And tearing it all down in the end?
Yeah. (laughter)
I
wanted you to stay with the pirate who comes out of the sewer in the
beginning….I found him darker, I found him more powerful than his other
characters.
You call him a
pirate, that's interesting, I've never heard him called before. That's
fine, that's cool. There's a line where he did explain who he was but
it was cut.
He
was a dream surgeon. He does actually say what he does. He cuts people
open. He's meant to be a strange Russian mystic who somehow ended up in
a war or something like that. It doesn't really matter what he is
anyway. If we stayed as 'the pirate' - we wouldn't have had much of a
film. We'd call it the One Life Tomas Katz.
What
about the Happy Eater scene? That was pretty intense and yet I nearly
wet myself when throughout.
The
Happy Eater is of course a terrifying symbol of consumption. It's very
80's and it is is total naked consumption. All it is is just a mouth
with the fingers pointing into the mouth. There's something scary about
it. It's like, every now and again you see something on an advert on
TV, like the butter man in the "Lurpak' advert, and you think to
yourself - 'if I saw one of those fuckers on my table, I would tie
myself up and asked to be sectioned instantly. How scary is that?
The
whole piece is pretty apocalyptic. Is that something you particularly
enjoy. Definitely the sort of imminent doom you'd associate with George
Romero or John Carpenter.
It's
about the end of the world. The world is full of stuff. And most of the
stuff that the world is full of is bollocks and Tomas Katz obviously
removes all the stuff and makes it into a pure state - which is
nothing. It's quite a beautiful thing that he's doing. The apocalypse
is rendered here as an act of just closing down and making things more
simple.
A good and evil thing?
No,
not at all. It's a nothingness of being…Most apocalypses are rendered
as a fight between good and evil and the end is regarded as something
terrifying but this is more, the end is something, an act of peace.

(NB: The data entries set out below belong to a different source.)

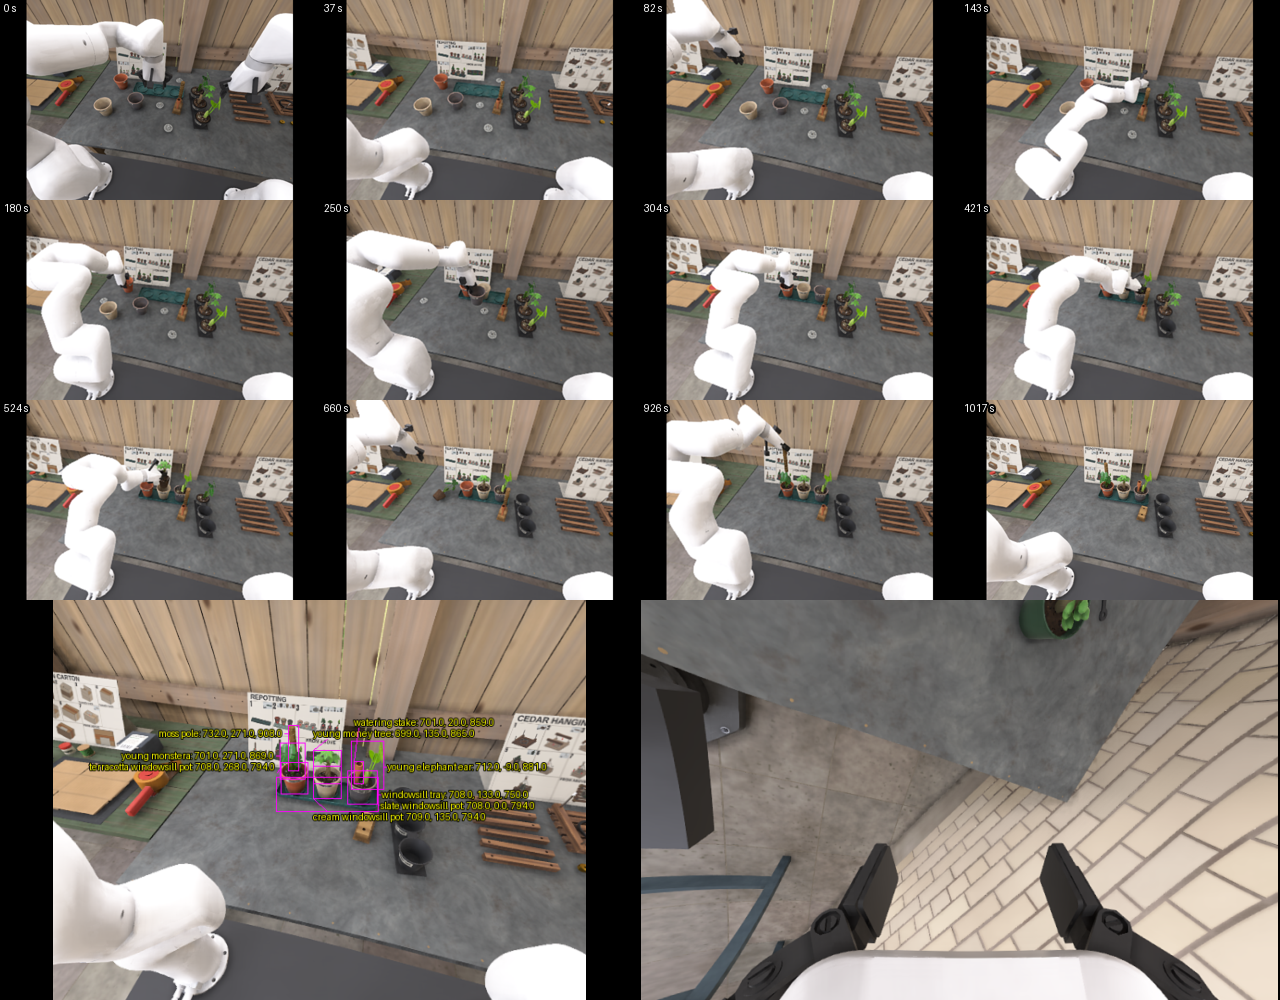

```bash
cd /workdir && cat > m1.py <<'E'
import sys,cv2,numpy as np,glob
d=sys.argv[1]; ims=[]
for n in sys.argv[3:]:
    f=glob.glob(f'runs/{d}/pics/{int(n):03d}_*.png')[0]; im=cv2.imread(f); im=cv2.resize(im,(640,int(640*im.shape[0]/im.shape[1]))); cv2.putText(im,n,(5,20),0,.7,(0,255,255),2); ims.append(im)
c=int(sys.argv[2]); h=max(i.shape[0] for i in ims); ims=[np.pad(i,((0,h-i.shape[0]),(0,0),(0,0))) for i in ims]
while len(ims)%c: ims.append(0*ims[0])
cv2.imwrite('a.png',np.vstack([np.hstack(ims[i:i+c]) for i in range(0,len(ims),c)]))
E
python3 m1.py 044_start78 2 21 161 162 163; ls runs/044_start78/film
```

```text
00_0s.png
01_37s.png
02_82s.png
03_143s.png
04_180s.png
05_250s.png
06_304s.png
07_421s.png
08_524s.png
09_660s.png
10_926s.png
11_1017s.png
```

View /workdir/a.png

Removing the world of mobile phones, removing the world of stupid
restaurants, removing the world of all this…all this idiocy that goes
on, people talking shit on television, all being closed down and shut
up, being made into a beautiful black screen.
(the phone rings again, Ben gets up to screen the call - doesn't take
it)
Why
did you pick the CCTV security guard to carry out your purification?
Well
it's obviously fun but the role of God was traditionally to watch over
us and the idea of His surveillance has now been replaced by CCTV. God
may still be watching over us but certainly we are being watched every
day by a bunch of security guards.
Does it bother you?
No,
it doesn't bother me at all actually. It's that metaphor of God as the
security guard that I found entertaining and I've come to a conclusion
God is now a stupid, chewing gum chewing, junk food eating twat from
Walthamstow who stares at CCTV screens. Quite scary I think.
I'm interested in where you can go from here?
Well I'd love to do Tomas Katz part two.
I've got an idea of what happens but the film hasn't even been spawned.
Katz has done quite well in Germany but it has to turn a profit which
it's not done yet for the producers who want to finance another one.
I've got plenty of projects but it’s just that most of them don't fit
in with what people want to finance these days, especially in Britain,
so you move elsewhere.
Would you go to Hollywood?
Personally
I don't think I'd have much of a future in Hollywood. No, I signed up
with the German producers and I shall be doing work for Germany.
Are
you going where the money is or where you have an audience?
Both.
It
comes across as a strong festival film, where has it been?
Everywhere
really, all around world. But unfortunately it's only been released in
Britain and Germany so far. The Sales Agents were United Artists and
just as the film started gaining momentum, United Artists were closed
down by MGM who own them. So for a while it didn't have a home. That
kind of killed the film, it's all kind of unfortunate for us.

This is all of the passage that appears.